LAUSR

This work presents a hybrid material composed of a physically cross‐linked poly(vinyl alcohol)/chitosan hydrogel with a pore size of 35 ± 10 nm loaded with silver (Ag) nanoparticles (NPs) with a diameter of 83.4 nm. This hydrogel is physically integrated with polyurethane (PU) nanofibers with an average diameter of 0.93 ± 0.5 μm that is preloaded with silk fibroin (SF)‐encapsulated zoledronic acid (ZA) NPs (99.11 nm).
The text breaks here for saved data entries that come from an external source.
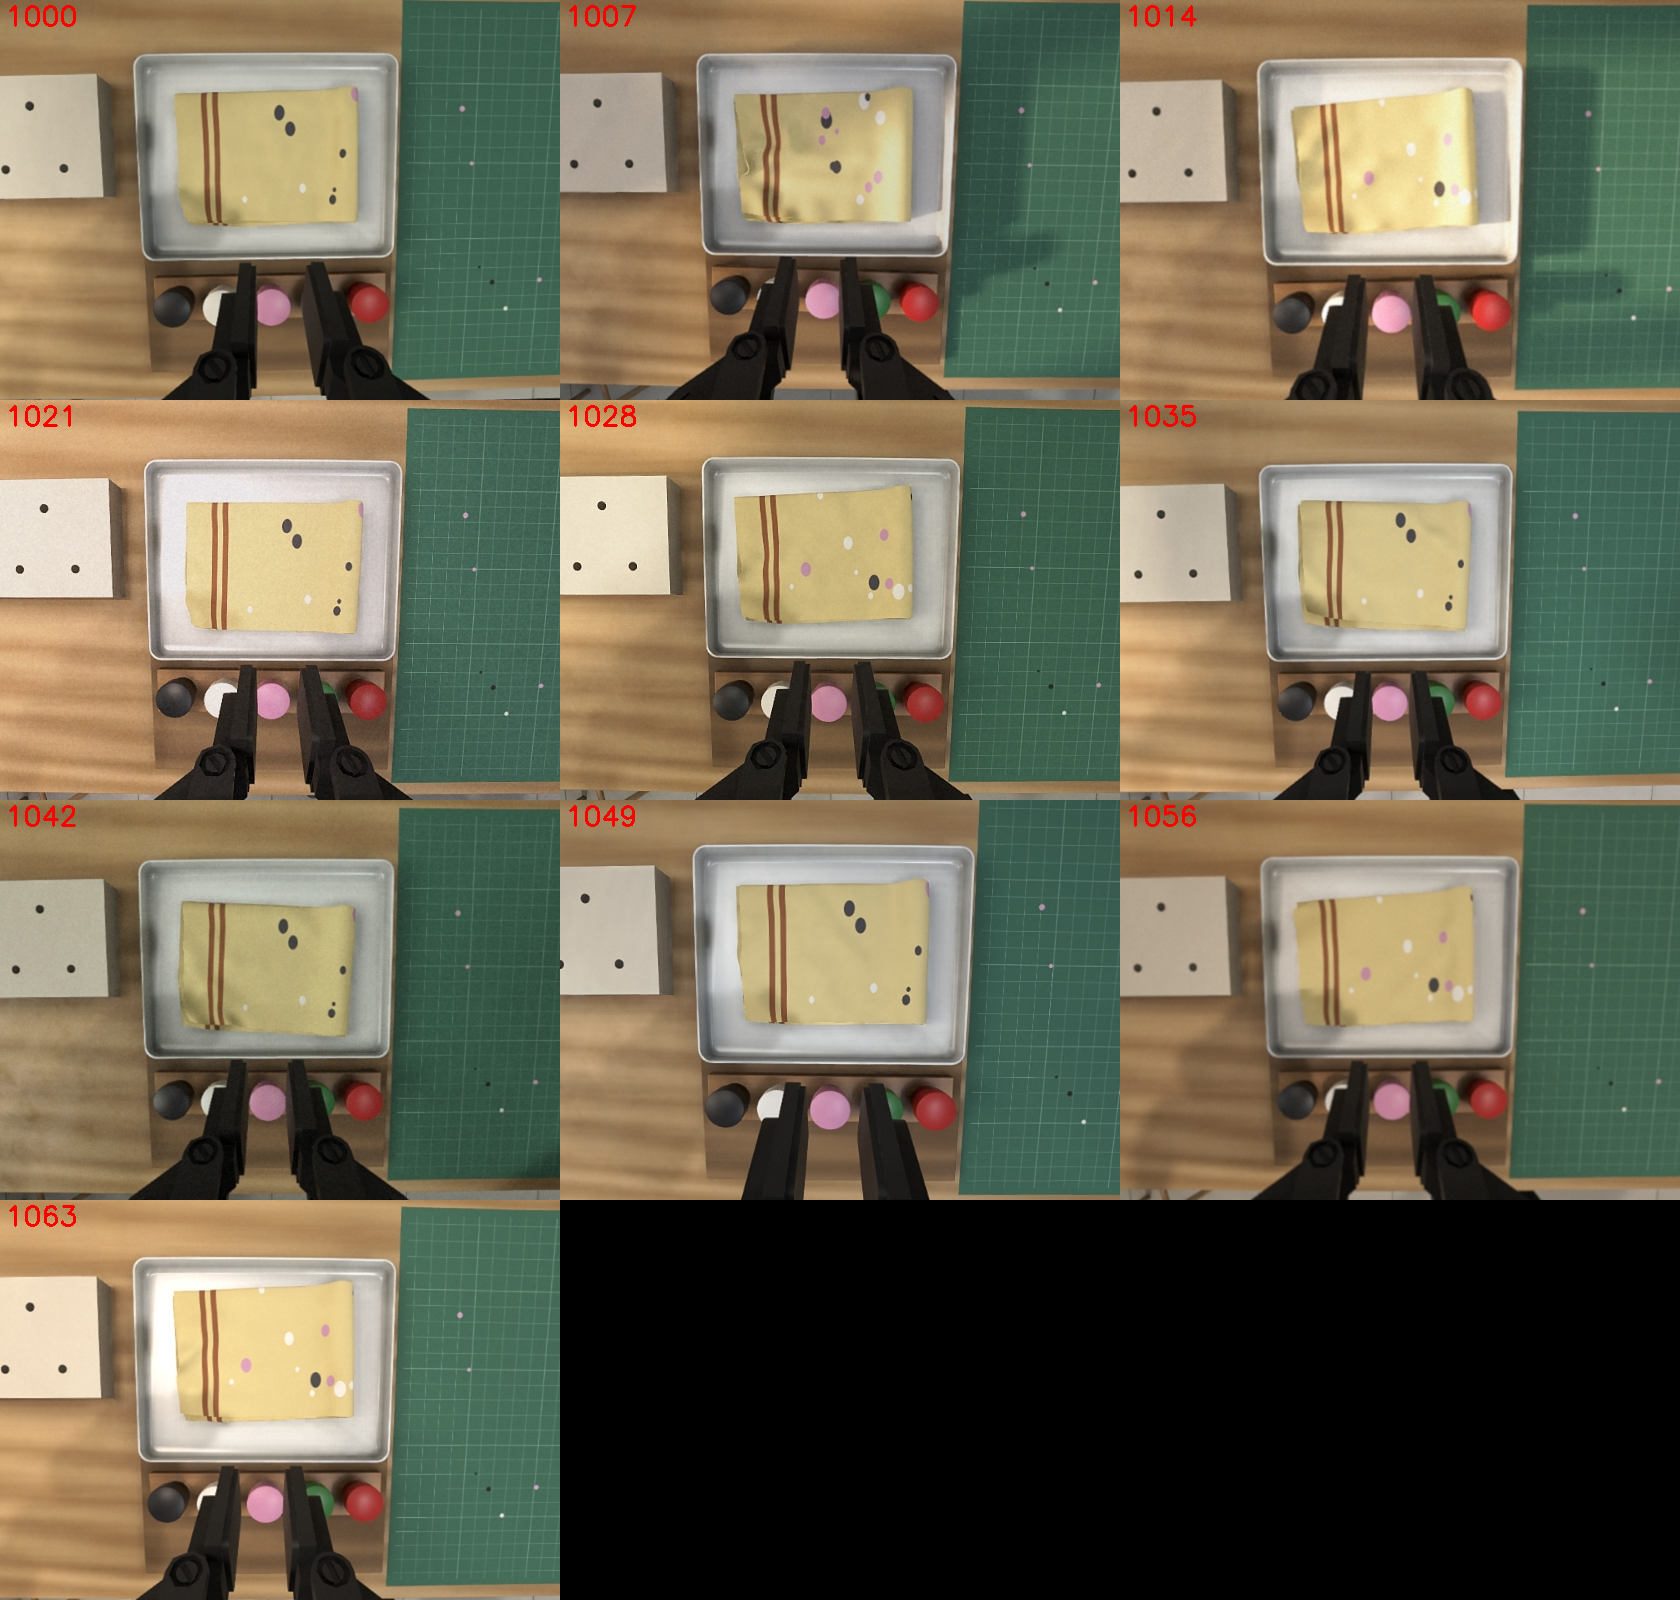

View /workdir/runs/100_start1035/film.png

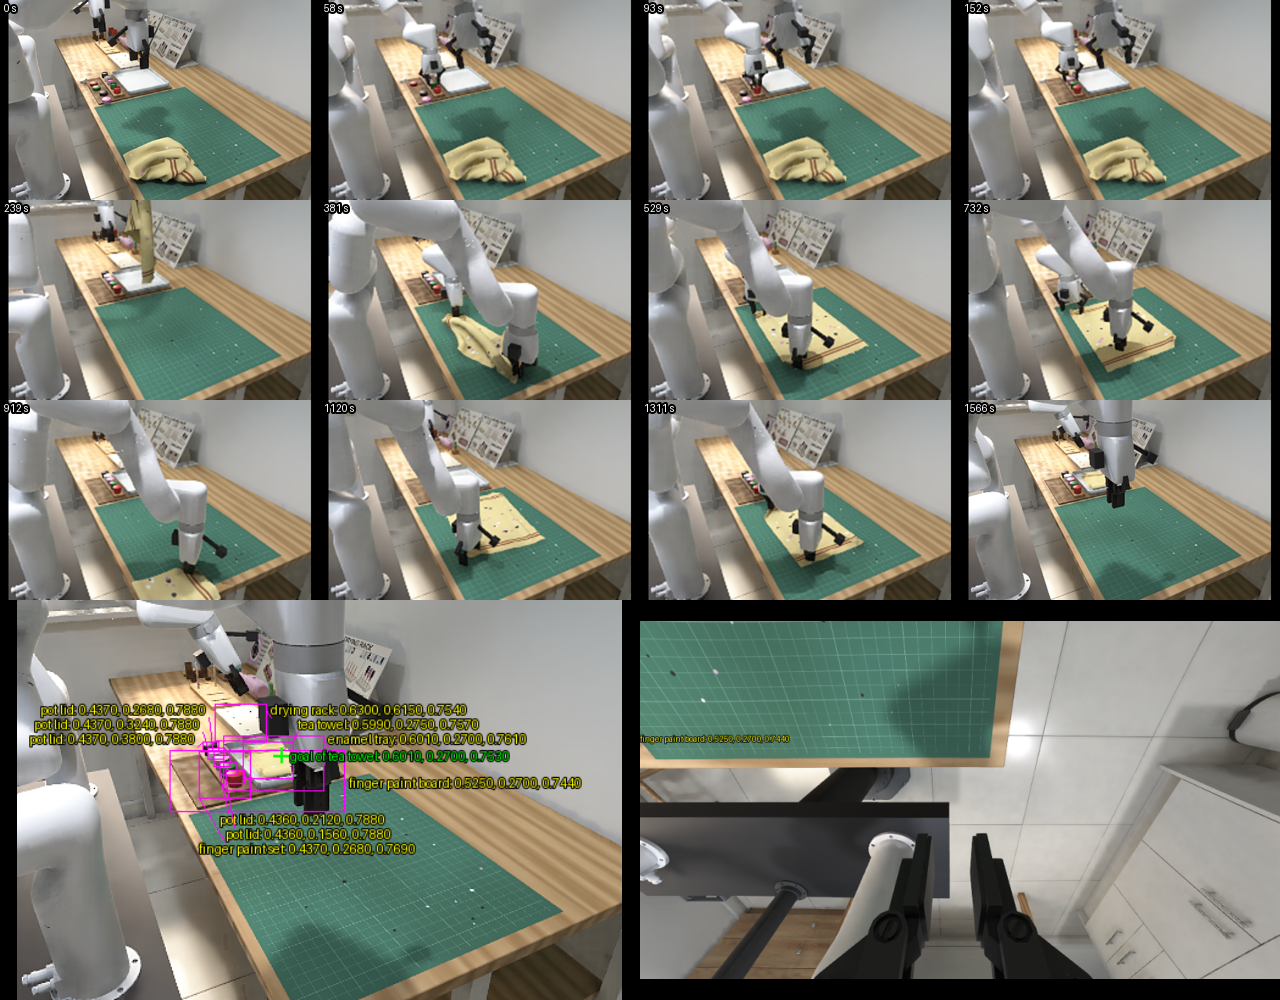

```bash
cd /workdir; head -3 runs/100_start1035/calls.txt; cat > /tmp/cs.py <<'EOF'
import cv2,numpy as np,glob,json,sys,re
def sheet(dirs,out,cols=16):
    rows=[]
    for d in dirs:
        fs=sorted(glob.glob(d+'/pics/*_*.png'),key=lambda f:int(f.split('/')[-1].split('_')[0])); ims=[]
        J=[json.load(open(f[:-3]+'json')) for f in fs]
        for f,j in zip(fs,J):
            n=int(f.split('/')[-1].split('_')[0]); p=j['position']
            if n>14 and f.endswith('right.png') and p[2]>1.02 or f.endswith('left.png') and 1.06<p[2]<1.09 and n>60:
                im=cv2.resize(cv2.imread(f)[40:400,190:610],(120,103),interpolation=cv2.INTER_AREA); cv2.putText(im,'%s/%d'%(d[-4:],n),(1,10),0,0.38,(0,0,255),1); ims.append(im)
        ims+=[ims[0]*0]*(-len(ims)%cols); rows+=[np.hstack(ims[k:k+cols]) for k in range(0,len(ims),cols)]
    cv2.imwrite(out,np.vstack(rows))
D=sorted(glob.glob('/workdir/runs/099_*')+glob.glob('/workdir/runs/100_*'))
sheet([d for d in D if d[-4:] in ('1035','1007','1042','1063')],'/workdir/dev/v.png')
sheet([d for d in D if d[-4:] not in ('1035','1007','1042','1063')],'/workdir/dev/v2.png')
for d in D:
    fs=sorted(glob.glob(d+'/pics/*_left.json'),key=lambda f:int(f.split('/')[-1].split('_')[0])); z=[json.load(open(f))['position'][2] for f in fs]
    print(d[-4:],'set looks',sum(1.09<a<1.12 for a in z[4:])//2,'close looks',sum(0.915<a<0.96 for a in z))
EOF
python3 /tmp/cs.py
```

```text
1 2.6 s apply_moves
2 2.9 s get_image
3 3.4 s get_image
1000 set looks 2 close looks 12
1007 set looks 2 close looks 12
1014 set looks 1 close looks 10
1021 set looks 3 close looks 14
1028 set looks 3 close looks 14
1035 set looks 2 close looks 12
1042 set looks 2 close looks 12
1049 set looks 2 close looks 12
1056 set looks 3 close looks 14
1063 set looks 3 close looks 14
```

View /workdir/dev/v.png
However, the hybrid composites are hydrophilic, showing contact angles of <90o due to incorporating hydrogel and NPs. Ultraviolet‐visible spectrophotometry demonstrates a burst release of ZA from SF NPs within the first 6 h, followed by sustained release up to 48 h, after which the release rate declined. The degradation of hybrid composites in phosphate‐buffered saline (PBS), protease type XIV, and human plasmin shows an increased degradation in the enzyme solutions of protease type XIV (42.6 ± 1.4%) and plasmin (52.6 ± 1.1%) than PBS (27.5 ± 1.9%) after 40 days. Biocompatibility is assessed using 3‐(4,5‐dimethylthiazol‐2‐yl)‐2,5‐diphenyl tetrazolium bromide and staining, revealing viability of >300% and a higher cell density than the pure PU scaffold. These results suggest that the composite scaffolds offer a highly effective release of loaded NPs are suitable for healthcare products and devices for tissue engineering applications, especially deep wound defects involving bone injuries.